Oral Presentation BACPATH 2019

Antimicrobial fatty acids impact membrane biology and antibiotic resistance in Acinetobacter baumannii (#51)

Jhih-Hang Jiang 1 , Felise G Adams 2 , Maoge Zang 2 , Marjan Khorvash 2 , Stephanie L Begg 3 , Thusitha WT Rupasinghe 4 , Varsha Naidu 5 , Victoria G Pederick 2 , Jonathan J Whittall 2 6 , James C Paton 2 , Ian T Paulsen 5 , Karl A Hassan 7 , Christopher A McDevitt 3 , Anton Y Peleg 1 8 , Bart A Eijkelkamp 2
  1. Infection and Immunity Program, Monash Biomedicine Discovery Institute and Department of Microbiology, Monash University, Clayton, VIC, Australia
  2. Research Centre for Infectious Diseases, University of Adelaide, Adelaide, SA, Australia
  3. The Peter Doherty Institute for Infection and Immunity, University of Melbourne, Melbourne, VIC, Australia
  4. Metabolomics Australia, School of BioSciences, University of Melbourne, Melbourne, VIC, Australia
  5. Department of Chemistry and Biomolecular Sciences, Macquarie University, Sydney, NSW, Australia
  6. School of Pharmacy and Medical Sciences, Sansom Institute for Health Research, University of South Australia, Adelaide, SA, Australia
  7. School of Environmental and Life Sciences, University of Newcastle, Newcastle, NSW, Australia
  8. Department of Infectious Diseases, The Alfred Hospital and Central Clinical School, Monash University, Melbourne, VIC, Australia

Free fatty acids hold important immune-modulatory roles during infection.
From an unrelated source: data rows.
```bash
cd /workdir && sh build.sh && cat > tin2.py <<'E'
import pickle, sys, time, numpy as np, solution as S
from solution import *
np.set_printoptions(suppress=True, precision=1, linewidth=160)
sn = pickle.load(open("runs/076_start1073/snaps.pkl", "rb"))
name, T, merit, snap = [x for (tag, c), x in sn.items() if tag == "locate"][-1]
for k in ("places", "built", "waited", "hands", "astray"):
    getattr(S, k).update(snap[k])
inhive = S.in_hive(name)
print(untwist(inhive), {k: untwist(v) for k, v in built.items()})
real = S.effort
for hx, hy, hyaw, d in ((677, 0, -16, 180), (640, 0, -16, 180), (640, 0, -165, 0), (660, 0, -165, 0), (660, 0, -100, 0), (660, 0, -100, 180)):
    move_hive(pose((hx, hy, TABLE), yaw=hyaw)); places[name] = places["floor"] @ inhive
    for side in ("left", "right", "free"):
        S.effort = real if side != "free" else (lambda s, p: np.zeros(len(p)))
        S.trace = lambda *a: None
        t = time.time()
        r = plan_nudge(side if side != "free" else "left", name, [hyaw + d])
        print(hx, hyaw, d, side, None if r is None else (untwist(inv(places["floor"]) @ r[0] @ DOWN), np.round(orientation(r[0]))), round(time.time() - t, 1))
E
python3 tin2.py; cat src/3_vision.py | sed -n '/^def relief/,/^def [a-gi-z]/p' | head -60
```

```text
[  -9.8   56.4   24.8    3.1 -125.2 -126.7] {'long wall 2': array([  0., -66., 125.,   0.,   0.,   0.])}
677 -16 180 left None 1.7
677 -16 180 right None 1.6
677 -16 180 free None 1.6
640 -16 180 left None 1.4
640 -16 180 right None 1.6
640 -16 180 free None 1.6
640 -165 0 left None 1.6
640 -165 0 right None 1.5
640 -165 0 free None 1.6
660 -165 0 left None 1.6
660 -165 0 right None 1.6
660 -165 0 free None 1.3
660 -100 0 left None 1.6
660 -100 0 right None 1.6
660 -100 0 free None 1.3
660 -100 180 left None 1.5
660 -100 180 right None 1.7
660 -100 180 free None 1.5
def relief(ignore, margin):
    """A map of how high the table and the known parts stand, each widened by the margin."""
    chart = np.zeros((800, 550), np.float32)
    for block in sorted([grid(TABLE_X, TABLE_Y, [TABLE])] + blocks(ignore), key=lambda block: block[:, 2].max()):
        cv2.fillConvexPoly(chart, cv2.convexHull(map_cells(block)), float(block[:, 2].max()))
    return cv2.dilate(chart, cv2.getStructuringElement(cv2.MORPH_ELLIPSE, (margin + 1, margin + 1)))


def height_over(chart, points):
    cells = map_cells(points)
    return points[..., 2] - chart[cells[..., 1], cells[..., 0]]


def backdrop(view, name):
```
However, the host’s long chain polyunsaturated fatty acids, not commonly found in the membranes of bacterial pathogens, also have significant broad-spectrum antibacterial potential. Of these, the omega-6 fatty acid arachidonic acid (AA) and the omega-3 fatty acid decosahexaenoic acid (DHA) are highly abundant, hence, we investigated their effects on Acinetobacter baumannii. Our analyses reveal that AA and DHA readily incorporate into the A. baumannii membrane and impact membrane integrity. Importantly, our analyses also reveal a role for environmental fatty acids in antibiotic susceptibly and the development of antibiotic resistance in A. baumannii. Through transcriptional profiling and mutant analyses, we identified multiple lipid homeostasis mechanisms that play a role in AA and DHA resistance, including the b-oxidation pathway, the AdeIJK RND efflux system and a DesB-like desaturase. This is the first study to examine the antimicrobial effects of host fatty acids on A. baumannii, and highlights the potential of AA and DHA to protect against A. baumannii infections. Further, the novel role for fatty acids in antimicrobial resistance provides insights into the complex interplay between host factors and anti-A. baumannii therapy.